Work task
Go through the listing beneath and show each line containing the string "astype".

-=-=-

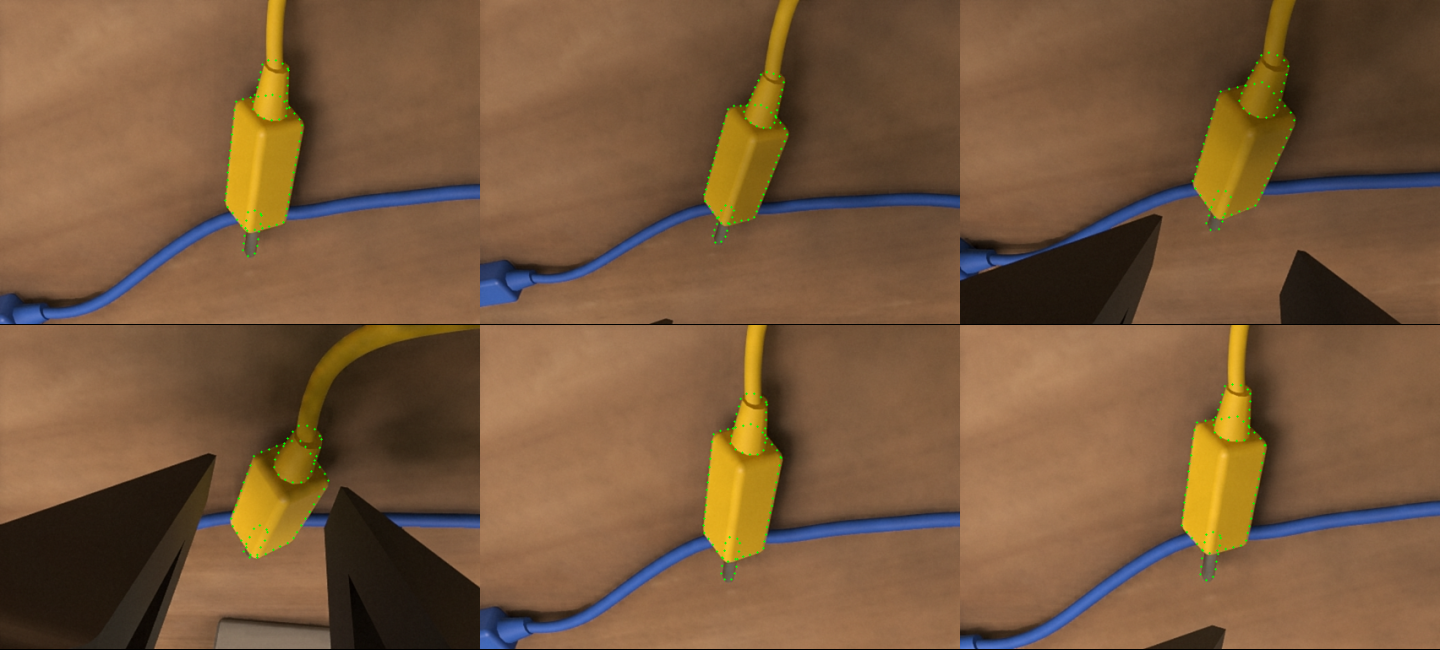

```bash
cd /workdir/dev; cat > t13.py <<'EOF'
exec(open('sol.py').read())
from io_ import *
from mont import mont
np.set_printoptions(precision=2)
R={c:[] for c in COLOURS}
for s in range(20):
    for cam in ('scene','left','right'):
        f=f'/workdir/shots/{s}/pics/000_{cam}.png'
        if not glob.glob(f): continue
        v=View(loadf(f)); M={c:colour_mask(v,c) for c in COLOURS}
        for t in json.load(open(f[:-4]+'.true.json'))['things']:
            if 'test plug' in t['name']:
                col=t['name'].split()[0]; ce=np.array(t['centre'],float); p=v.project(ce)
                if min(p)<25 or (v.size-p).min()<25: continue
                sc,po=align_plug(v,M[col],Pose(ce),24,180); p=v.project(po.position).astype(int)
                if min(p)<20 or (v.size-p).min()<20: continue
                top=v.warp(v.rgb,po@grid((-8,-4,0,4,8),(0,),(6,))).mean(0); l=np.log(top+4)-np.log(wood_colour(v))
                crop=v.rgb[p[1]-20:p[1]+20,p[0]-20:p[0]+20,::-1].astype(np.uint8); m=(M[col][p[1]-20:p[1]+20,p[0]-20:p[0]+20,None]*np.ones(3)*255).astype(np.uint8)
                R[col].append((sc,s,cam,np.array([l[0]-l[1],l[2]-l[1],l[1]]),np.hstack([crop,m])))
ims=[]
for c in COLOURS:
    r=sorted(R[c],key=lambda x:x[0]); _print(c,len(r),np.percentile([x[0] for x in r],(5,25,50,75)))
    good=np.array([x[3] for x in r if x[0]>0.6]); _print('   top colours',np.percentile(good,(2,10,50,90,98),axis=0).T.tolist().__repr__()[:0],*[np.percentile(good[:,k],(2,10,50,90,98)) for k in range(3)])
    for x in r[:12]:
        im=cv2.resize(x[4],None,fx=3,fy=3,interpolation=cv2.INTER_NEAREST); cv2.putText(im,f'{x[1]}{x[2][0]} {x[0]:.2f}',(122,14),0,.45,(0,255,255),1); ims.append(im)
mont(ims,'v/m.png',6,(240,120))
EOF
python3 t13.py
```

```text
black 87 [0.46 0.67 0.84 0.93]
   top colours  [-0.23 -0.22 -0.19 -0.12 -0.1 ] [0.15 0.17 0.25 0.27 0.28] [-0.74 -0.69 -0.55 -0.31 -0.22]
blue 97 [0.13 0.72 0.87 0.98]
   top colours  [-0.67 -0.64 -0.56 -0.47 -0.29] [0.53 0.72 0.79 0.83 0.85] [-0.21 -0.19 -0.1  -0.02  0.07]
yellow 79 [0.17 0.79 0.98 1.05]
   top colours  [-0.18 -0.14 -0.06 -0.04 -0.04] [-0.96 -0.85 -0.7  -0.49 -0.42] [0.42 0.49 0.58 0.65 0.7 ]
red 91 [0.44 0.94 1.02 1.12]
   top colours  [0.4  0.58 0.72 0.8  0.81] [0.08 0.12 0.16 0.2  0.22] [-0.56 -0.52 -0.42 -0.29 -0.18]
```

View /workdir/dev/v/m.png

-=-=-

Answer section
                sc,po=align_plug(v,M[col],Pose(ce),24,180); p=v.project(po.position).astype(int)
                crop=v.rgb[p[1]-20:p[1]+20,p[0]-20:p[0]+20,::-1].astype(np.uint8); m=(M[col][p[1]-20:p[1]+20,p[0]-20:p[0]+20,None]*np.ones(3)*255).astype(np.uint8)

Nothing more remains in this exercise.